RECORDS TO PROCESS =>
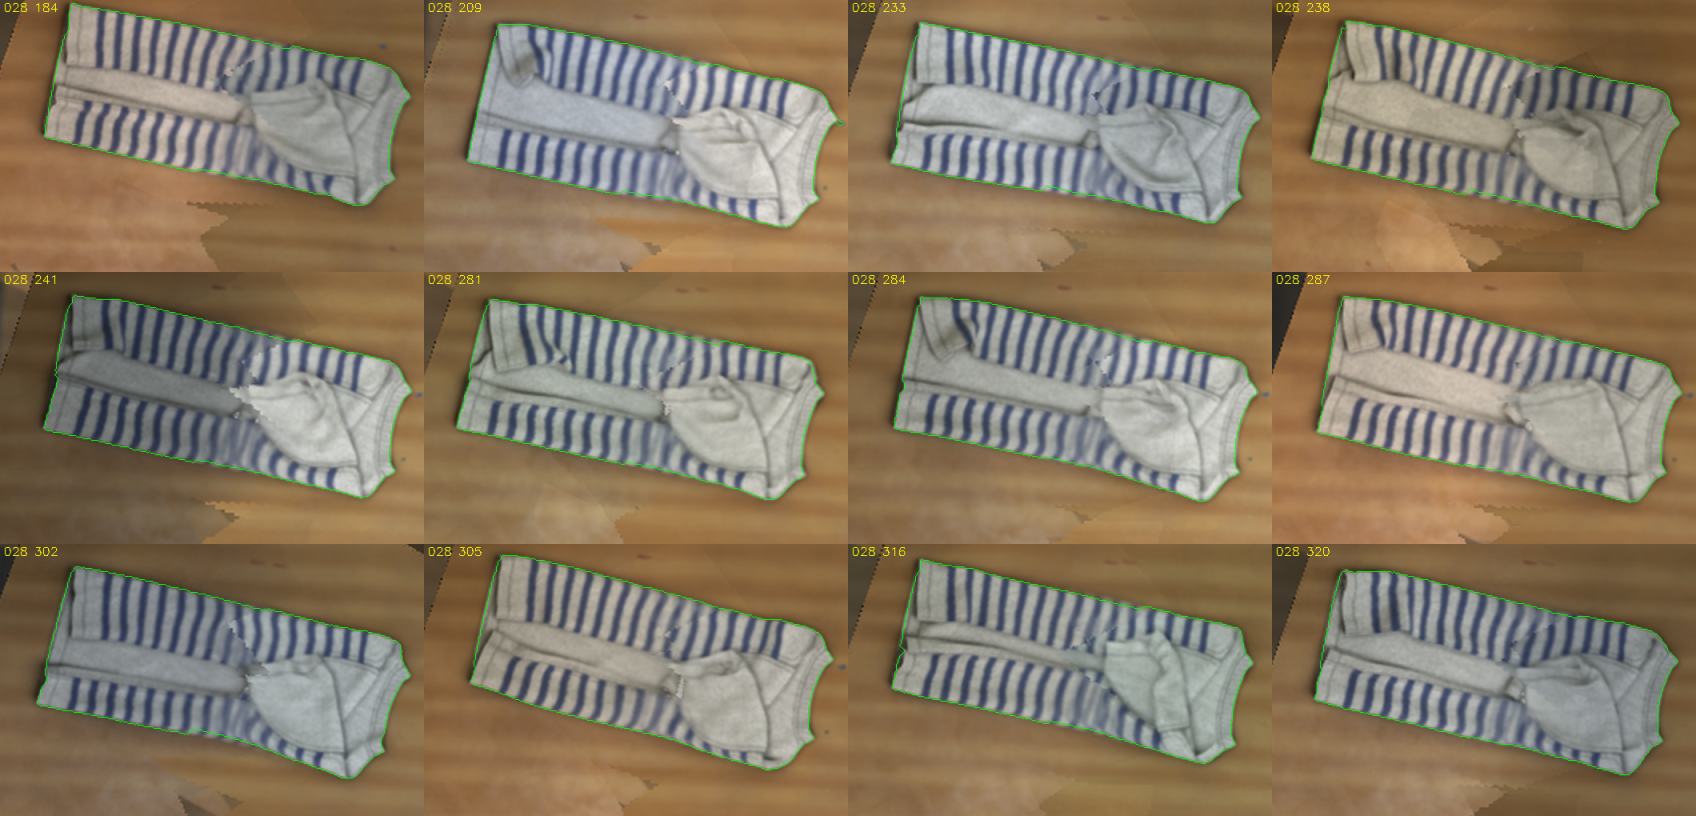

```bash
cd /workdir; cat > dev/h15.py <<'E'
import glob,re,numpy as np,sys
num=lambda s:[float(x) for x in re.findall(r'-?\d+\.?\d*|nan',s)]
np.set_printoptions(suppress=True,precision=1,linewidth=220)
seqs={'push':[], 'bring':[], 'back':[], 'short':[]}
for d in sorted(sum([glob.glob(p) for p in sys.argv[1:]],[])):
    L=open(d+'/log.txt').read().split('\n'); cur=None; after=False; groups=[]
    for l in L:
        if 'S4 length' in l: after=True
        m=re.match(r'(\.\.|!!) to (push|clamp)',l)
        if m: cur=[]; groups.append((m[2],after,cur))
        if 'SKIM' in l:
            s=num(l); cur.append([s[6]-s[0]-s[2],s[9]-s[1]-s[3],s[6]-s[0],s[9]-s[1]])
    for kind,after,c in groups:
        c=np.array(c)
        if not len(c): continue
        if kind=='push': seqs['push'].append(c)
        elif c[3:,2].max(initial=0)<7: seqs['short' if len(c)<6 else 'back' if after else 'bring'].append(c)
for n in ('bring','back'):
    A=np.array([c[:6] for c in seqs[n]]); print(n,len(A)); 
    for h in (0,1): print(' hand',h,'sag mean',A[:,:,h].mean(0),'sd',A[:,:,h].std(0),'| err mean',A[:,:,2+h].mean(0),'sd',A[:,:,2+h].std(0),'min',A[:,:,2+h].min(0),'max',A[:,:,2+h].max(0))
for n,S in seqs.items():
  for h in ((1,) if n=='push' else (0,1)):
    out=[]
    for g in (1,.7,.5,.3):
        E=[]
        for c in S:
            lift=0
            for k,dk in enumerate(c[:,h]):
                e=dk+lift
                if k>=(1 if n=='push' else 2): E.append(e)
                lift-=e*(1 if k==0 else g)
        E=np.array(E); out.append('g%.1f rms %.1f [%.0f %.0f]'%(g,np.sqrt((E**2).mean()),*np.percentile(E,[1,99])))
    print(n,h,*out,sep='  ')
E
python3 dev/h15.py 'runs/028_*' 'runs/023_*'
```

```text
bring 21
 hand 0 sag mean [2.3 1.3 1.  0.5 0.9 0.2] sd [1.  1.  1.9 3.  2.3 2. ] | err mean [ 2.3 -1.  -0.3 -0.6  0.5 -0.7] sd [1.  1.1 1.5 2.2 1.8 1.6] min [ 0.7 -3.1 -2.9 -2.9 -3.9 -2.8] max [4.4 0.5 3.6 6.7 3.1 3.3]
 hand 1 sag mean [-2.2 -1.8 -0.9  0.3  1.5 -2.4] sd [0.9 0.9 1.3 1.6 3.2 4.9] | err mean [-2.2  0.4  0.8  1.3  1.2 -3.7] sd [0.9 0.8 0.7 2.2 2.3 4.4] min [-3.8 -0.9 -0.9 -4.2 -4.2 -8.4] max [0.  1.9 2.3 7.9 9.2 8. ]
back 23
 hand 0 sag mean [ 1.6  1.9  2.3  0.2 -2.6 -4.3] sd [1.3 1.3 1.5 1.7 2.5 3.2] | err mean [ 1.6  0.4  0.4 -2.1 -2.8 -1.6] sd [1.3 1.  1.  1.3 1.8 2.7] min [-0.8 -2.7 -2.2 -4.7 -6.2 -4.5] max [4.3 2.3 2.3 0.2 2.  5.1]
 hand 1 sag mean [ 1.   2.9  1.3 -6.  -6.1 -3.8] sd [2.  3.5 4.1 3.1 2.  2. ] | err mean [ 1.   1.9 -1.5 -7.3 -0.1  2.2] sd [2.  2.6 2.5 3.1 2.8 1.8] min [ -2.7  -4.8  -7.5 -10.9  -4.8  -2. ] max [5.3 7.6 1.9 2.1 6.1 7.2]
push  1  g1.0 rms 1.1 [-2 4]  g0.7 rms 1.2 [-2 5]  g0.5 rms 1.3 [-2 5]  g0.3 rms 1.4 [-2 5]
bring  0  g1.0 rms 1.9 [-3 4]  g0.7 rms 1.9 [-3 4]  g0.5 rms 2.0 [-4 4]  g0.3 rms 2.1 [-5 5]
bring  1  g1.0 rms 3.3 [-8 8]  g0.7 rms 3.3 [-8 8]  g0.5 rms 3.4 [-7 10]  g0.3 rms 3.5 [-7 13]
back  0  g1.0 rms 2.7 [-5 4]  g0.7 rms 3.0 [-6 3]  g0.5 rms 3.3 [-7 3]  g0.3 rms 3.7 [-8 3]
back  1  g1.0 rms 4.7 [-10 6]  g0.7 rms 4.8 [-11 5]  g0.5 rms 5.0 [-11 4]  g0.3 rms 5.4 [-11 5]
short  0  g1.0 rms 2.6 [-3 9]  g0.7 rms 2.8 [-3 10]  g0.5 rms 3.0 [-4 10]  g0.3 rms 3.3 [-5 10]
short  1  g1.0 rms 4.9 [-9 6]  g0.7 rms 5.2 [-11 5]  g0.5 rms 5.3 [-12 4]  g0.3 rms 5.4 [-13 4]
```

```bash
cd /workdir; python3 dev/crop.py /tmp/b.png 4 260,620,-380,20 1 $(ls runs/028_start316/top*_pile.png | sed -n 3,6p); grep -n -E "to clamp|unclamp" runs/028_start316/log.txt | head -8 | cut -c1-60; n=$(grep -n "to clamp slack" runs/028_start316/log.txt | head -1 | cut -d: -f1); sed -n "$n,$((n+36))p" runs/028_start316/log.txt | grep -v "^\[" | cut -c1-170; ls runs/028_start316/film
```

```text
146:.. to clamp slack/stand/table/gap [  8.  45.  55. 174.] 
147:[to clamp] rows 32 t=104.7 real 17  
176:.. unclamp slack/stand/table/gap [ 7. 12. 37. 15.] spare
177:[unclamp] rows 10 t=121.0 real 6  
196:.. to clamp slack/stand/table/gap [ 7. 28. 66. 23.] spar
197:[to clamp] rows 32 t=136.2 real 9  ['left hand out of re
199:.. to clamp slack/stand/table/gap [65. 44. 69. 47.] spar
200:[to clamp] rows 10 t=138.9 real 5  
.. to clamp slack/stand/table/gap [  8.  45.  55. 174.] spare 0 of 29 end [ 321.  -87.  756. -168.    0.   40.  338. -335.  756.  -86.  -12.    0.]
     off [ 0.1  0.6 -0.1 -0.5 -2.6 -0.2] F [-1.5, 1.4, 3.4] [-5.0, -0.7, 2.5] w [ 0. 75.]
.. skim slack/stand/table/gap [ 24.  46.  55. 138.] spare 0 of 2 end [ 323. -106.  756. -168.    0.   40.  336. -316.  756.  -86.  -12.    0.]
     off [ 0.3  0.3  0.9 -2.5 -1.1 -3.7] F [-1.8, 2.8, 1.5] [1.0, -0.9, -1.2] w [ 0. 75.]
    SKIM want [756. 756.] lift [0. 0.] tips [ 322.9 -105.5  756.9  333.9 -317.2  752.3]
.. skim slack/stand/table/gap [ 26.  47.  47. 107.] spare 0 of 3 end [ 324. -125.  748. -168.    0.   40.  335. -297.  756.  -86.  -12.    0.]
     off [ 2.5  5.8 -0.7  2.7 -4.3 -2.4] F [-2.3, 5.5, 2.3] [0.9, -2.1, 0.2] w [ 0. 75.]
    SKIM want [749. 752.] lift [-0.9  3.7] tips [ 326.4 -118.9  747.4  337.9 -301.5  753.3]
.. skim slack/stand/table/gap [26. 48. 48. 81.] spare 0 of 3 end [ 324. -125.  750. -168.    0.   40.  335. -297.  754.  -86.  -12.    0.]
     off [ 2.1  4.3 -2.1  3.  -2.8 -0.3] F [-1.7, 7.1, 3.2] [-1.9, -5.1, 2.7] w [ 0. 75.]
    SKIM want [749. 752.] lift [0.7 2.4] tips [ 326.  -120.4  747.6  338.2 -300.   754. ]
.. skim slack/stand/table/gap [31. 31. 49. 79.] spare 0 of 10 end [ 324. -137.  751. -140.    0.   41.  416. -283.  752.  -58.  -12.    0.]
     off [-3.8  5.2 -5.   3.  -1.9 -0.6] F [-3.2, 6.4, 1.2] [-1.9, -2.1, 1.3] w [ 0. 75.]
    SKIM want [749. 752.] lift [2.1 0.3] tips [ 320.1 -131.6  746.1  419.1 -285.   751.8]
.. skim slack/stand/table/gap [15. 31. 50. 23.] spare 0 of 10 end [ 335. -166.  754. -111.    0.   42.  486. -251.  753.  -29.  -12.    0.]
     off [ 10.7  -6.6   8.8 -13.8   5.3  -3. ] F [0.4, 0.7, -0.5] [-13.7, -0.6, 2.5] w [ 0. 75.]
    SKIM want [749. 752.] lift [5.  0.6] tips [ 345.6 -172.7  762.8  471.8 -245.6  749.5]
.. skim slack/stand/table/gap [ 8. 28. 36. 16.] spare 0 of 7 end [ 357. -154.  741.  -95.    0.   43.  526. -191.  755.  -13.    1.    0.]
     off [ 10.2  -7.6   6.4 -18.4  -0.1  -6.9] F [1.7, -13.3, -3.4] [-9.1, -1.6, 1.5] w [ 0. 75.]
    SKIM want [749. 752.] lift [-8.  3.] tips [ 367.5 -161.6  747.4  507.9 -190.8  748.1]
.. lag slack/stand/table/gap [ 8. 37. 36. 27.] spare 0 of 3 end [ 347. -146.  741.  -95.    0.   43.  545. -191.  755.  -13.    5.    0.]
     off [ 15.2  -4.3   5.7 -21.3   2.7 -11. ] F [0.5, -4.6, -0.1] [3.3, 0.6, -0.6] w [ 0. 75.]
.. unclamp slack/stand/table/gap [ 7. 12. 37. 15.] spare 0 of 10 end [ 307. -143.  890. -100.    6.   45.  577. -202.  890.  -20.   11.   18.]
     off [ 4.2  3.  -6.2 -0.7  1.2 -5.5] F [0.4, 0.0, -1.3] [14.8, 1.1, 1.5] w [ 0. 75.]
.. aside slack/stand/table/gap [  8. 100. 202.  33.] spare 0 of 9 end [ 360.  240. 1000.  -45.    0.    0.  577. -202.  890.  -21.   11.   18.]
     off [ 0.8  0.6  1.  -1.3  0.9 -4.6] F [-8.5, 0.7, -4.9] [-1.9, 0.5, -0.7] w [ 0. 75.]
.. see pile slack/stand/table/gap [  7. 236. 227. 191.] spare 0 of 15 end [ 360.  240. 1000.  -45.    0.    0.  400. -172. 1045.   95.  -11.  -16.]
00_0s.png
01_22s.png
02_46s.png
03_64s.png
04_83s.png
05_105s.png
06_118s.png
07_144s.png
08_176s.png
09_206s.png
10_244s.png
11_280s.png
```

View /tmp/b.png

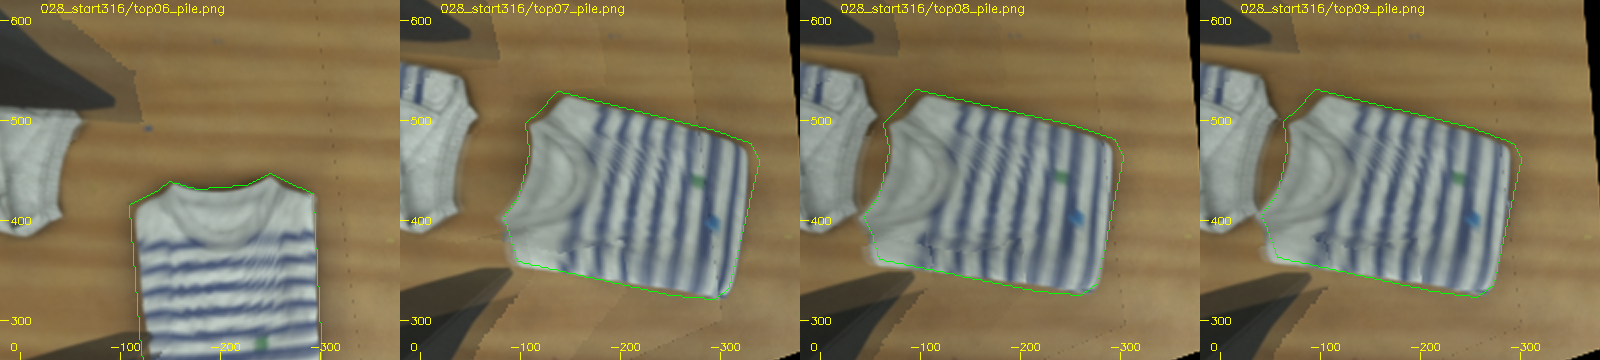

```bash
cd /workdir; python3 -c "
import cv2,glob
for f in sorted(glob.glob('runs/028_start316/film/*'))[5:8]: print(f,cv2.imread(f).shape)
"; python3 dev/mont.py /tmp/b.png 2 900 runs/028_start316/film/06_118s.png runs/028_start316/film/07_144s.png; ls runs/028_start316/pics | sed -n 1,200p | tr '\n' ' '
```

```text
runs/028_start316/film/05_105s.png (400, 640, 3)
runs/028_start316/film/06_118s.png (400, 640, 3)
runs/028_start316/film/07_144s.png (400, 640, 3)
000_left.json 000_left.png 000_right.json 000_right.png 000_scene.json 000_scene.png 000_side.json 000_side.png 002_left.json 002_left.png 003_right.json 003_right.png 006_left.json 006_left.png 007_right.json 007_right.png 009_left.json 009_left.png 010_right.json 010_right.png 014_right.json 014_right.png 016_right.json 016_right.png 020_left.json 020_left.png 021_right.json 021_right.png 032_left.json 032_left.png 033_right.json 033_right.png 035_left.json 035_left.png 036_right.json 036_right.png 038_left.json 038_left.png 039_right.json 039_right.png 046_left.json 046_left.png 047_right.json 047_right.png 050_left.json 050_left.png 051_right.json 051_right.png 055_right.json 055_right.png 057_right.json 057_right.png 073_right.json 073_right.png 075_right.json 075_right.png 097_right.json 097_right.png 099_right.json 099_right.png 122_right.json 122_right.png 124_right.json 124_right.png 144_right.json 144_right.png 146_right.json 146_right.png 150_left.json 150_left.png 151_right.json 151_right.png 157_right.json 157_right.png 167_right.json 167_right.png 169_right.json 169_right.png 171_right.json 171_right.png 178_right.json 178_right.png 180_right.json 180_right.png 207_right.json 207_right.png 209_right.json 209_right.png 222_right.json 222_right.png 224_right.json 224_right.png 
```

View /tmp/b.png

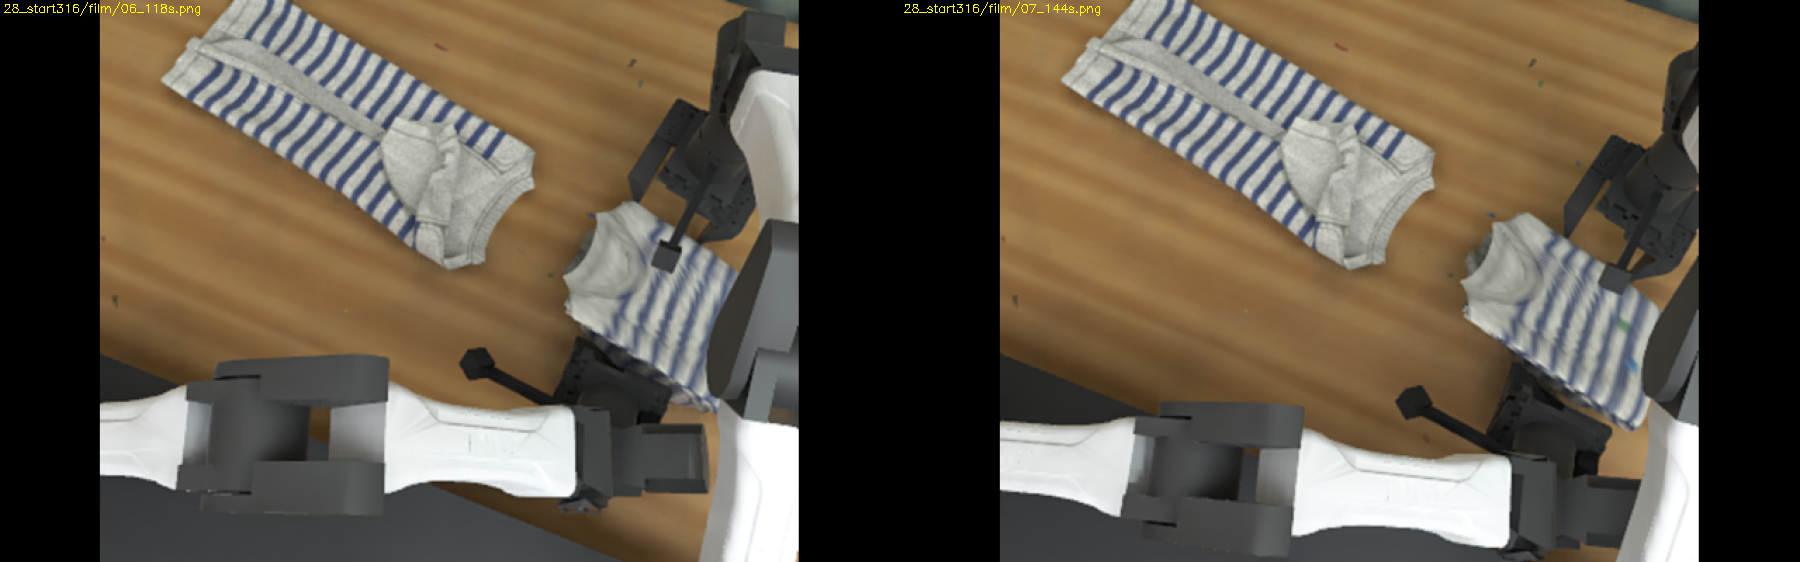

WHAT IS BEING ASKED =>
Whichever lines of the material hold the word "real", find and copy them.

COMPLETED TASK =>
147:[to clamp] rows 32 t=104.7 real 17  
177:[unclamp] rows 10 t=121.0 real 6  
197:[to clamp] rows 32 t=136.2 real 9  ['left hand out of re
200:[to clamp] rows 10 t=138.9 real 5  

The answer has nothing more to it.